Cole (p. 108) then recounts Cardinal Glemp's suggested compromise solution: Oswiecim-Auschwitz, where mostly Poles died, would be central to Poles and Christians, while Brzezinka-Birkenau, where mostly Jews died, would be central to Jews. However, most Jews rejected this compromise solution on the grounds that it would impinge upon the symbolic status of Auschwitz. What is unclear in all of this is how the fact that 90% of the victims of the entire Auschwitz complex were Jews is supposed to entitle them to dictate to everyone else how and how not the site of the Auschwitz complex is to be memorialized. It is easy to see that all the talk about the Jewish victims of Auschwitz being forgotten, or about Auschwitz becoming "Christianized", are simply smokescreens. The real reason clearly is Jewish intolerance against the sufferings of non-Jews being associated, even indirectly, with the sufferings of Jews. As further proof of this, note Cole's citation of Israeli philosopher Adi Ophir on the latter's statements concerning the Holocaust becoming a religion of sorts that supplants the Ten Commandments: "...Holocaust religion offers new commandments:'Thou shalt have no other Holocaust', `Thou shalt not make unto thee any graven image or likeness", Thou shalt not take the name in vain'. .."(p. 143). No wonder that there was so much Jewish opposition to the Carmelite convent at Auschwitz! Its very presence dared juxtapose the Polish Holocaust with that the Jewish Holocaust, thereby violating the first and third of these new commandments!
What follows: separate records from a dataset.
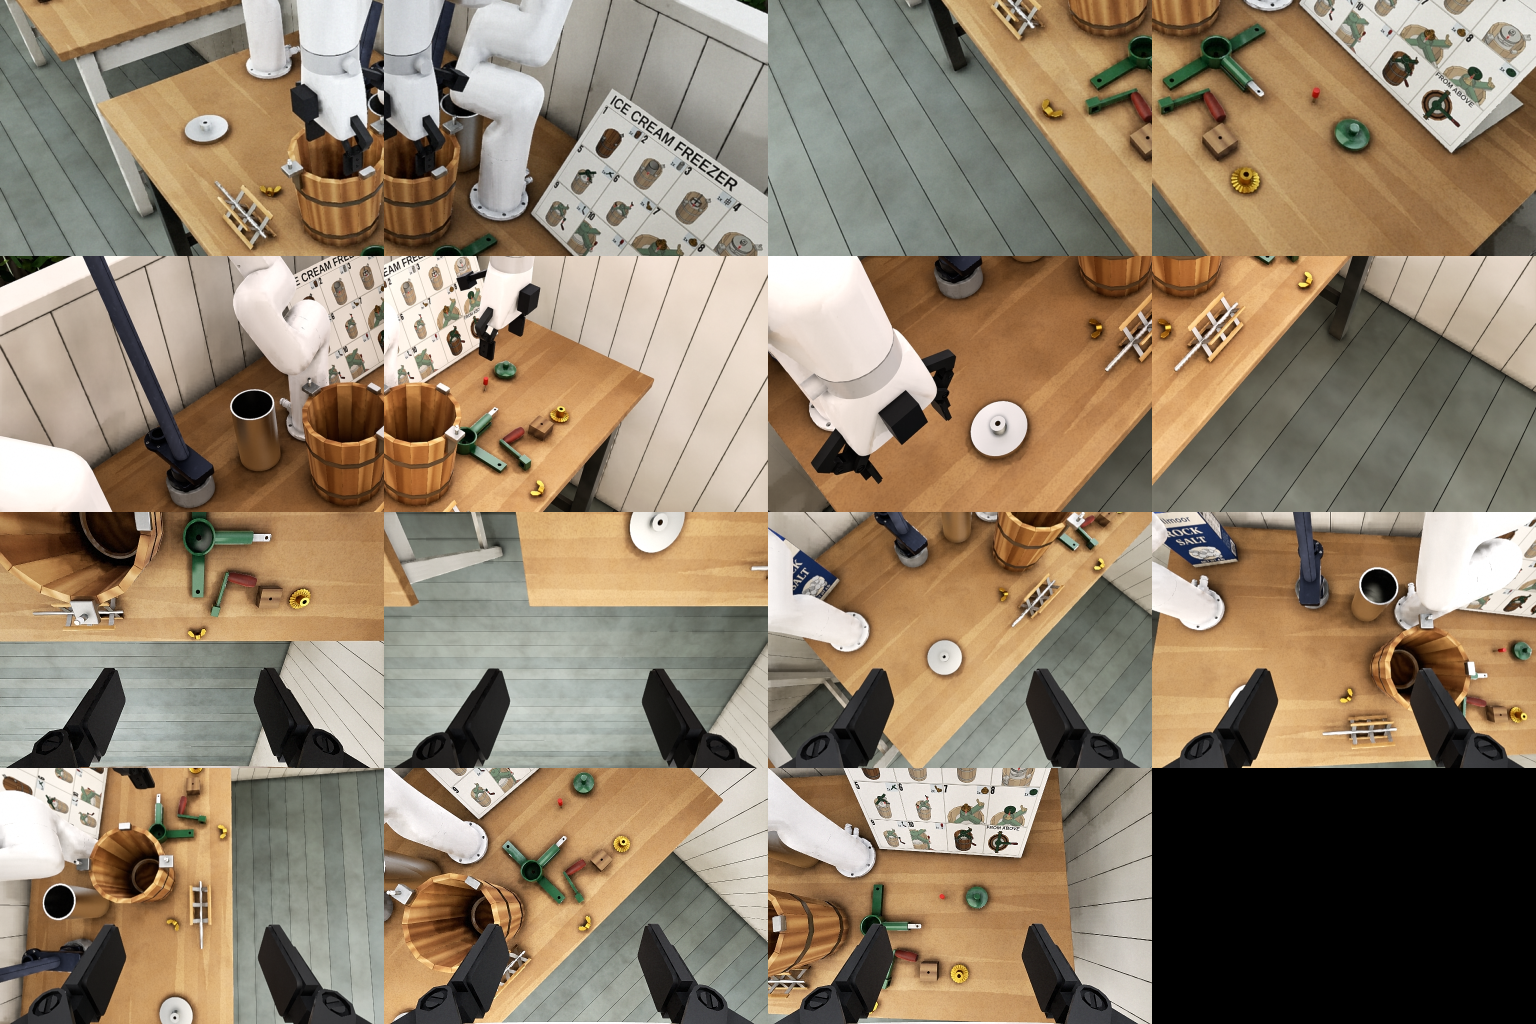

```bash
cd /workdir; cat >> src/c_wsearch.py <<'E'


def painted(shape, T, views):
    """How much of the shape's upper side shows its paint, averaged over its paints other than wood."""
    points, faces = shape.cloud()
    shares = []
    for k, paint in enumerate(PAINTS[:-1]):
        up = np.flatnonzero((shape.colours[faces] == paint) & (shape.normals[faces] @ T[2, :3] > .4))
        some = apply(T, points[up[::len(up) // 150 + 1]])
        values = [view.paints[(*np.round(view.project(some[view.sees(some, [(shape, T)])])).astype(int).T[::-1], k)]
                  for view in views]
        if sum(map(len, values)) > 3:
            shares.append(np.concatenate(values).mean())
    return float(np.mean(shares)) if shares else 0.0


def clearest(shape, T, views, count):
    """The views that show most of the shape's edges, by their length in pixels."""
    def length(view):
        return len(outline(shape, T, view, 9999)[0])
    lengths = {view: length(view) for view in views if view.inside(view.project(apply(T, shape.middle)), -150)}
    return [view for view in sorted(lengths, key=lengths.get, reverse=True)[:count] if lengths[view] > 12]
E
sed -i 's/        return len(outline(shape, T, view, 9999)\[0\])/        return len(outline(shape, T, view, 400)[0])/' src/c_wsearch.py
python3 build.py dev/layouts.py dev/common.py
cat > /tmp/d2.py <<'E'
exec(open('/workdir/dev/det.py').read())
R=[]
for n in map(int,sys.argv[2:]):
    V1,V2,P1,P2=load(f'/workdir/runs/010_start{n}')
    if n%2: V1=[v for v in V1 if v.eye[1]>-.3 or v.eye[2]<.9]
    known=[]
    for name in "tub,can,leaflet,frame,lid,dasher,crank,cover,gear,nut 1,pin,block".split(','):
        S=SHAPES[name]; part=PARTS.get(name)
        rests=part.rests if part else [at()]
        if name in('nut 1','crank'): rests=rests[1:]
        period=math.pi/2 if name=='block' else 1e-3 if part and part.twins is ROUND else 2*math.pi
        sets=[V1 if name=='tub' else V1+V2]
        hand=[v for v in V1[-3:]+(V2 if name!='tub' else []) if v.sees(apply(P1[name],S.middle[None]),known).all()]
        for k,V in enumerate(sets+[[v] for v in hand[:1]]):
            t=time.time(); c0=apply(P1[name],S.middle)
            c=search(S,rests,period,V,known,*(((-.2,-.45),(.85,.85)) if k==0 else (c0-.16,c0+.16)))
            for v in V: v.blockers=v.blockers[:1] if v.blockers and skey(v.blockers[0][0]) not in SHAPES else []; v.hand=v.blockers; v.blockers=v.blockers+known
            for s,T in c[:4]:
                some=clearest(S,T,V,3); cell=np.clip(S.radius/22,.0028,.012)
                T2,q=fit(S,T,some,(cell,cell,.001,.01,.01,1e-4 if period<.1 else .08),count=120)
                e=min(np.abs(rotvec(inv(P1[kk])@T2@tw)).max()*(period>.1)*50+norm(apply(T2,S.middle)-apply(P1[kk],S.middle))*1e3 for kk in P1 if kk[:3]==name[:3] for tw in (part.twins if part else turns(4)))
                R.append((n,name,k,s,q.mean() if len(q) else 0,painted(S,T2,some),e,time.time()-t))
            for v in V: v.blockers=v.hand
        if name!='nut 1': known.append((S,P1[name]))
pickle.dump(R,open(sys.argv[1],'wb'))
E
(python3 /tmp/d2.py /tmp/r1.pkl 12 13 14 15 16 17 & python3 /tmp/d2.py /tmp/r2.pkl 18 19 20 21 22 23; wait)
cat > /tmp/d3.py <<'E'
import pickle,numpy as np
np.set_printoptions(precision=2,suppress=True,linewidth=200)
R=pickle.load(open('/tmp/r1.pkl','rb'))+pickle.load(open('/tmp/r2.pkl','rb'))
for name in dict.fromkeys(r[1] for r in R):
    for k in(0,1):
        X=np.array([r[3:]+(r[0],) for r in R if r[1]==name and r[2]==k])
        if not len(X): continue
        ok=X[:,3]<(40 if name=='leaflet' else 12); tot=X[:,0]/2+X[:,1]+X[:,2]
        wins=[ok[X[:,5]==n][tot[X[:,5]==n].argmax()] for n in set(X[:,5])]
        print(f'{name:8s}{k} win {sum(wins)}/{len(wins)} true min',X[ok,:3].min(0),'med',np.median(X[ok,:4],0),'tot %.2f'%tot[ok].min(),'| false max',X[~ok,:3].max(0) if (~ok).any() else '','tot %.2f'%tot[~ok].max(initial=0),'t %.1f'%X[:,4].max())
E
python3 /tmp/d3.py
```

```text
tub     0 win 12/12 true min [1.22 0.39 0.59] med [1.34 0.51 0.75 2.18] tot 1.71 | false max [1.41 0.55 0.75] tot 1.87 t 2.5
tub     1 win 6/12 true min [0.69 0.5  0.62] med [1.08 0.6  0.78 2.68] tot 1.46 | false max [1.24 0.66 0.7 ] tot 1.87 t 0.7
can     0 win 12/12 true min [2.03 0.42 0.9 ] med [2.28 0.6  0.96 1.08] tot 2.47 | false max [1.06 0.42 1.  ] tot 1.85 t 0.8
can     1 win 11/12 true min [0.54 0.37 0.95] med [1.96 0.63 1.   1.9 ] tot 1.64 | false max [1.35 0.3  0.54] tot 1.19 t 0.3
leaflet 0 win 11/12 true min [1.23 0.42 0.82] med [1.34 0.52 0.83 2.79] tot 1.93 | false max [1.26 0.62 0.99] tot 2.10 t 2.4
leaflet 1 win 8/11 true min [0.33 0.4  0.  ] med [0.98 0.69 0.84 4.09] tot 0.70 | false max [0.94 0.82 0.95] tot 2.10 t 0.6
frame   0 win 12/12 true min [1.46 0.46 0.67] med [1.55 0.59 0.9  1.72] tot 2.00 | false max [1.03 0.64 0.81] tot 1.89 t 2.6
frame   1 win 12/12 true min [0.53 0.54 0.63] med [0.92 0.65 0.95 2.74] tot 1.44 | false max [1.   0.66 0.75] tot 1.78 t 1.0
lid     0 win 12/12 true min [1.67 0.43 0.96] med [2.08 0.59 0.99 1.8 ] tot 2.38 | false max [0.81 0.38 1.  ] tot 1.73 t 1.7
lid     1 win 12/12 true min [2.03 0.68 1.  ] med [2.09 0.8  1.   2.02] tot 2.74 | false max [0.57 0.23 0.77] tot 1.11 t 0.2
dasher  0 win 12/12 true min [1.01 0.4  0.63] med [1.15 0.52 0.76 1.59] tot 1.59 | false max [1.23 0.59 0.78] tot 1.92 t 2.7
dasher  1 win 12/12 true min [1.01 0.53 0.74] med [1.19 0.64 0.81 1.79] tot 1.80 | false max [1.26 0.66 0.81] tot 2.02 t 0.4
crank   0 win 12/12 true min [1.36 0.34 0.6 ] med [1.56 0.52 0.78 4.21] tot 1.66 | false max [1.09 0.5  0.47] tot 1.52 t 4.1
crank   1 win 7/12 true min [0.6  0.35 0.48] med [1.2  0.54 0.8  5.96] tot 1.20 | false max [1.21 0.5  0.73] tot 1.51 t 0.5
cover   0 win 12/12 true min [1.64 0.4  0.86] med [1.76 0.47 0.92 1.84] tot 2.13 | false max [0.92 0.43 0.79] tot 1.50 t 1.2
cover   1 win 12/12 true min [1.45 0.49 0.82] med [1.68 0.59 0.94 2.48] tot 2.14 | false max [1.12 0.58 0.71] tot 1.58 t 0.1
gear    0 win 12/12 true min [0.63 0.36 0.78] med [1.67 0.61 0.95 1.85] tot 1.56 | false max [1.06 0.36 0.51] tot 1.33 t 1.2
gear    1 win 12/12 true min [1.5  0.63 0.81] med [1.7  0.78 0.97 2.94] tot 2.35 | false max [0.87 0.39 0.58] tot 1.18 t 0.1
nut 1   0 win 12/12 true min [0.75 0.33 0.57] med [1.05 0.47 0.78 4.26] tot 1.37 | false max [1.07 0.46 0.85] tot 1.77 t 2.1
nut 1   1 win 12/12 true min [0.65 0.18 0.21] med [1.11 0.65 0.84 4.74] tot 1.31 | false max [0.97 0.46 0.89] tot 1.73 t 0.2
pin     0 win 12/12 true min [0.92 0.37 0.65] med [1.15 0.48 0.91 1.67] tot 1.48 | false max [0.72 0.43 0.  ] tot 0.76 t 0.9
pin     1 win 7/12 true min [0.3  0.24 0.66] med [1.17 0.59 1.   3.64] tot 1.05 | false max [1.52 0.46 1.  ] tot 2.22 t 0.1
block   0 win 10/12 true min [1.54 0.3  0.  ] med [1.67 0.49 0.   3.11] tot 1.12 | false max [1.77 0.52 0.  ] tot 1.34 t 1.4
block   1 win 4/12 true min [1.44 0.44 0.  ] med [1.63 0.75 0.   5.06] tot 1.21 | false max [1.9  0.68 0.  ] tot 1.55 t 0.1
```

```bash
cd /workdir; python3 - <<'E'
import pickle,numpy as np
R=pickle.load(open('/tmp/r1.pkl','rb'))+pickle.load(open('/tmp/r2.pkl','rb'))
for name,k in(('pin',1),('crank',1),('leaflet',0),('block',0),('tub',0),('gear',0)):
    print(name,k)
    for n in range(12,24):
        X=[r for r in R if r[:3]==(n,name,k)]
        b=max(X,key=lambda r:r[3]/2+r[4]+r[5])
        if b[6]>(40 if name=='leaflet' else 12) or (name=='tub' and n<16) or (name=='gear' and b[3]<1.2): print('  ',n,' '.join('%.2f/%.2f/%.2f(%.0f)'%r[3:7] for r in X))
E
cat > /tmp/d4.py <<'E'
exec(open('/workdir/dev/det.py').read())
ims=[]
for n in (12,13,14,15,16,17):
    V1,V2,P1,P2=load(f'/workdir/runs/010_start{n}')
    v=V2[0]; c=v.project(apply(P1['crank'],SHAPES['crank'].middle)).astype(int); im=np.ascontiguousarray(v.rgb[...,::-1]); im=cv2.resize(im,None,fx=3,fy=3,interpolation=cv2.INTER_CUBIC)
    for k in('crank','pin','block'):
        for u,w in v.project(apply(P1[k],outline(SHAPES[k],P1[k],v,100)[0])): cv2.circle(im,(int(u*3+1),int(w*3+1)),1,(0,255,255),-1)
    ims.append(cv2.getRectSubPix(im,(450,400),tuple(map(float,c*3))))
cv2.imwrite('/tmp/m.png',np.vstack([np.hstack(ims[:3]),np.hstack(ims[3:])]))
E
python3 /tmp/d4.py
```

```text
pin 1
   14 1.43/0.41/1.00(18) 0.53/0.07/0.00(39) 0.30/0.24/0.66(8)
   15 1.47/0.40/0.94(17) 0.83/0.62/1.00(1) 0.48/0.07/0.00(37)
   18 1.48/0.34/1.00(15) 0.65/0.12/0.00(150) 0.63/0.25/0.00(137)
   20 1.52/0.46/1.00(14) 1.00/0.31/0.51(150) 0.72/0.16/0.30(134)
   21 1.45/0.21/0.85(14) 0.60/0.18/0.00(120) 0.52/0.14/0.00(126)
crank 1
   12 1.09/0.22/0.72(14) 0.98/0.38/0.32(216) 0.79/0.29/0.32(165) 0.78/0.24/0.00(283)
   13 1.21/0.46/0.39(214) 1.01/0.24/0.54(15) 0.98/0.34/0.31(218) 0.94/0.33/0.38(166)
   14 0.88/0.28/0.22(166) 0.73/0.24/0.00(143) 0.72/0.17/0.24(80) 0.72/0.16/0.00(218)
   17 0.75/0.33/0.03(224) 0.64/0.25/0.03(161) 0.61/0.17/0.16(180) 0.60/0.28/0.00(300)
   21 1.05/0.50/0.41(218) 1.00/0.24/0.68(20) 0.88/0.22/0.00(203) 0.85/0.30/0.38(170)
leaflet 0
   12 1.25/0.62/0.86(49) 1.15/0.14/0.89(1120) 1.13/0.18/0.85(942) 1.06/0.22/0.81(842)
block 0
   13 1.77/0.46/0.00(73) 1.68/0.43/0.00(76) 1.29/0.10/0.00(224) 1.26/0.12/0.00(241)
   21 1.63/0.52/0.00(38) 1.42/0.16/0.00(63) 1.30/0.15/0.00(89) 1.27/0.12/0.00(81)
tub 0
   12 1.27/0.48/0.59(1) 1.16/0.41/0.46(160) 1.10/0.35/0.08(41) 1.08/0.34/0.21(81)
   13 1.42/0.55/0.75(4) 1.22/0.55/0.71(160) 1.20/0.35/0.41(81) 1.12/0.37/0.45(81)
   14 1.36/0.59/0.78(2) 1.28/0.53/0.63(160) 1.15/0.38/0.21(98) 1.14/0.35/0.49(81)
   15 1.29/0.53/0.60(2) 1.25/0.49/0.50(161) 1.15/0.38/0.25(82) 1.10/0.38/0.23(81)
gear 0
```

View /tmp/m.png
Cole describes Holocaust education in contemporary Israel as follows: "Not only do they have `Holocaust' lessons at school--where `since the early 1980s, questions on the Holocaust have accounted for 20 per cent of the overall score in the high school diploma examination in history'--but as mentioned earlier they all visit Yad Vashem, and an increasing number visit the death camps in Europe."(p. 141). In view of this intense education, the ignorance of Israeli students who visit Poland is unbelievable (unless, of course, it is intentional). Cole does not mention the fact that visiting Israeli students hold to grotesque Polonophobic errors, even to the point of believing that Poles killed more Jews than the Germans, and asking, in all seriousness, about the size of pensions "those Polish guards at Auschwitz" are receiving. What kind of education are these young Israelis truly getting?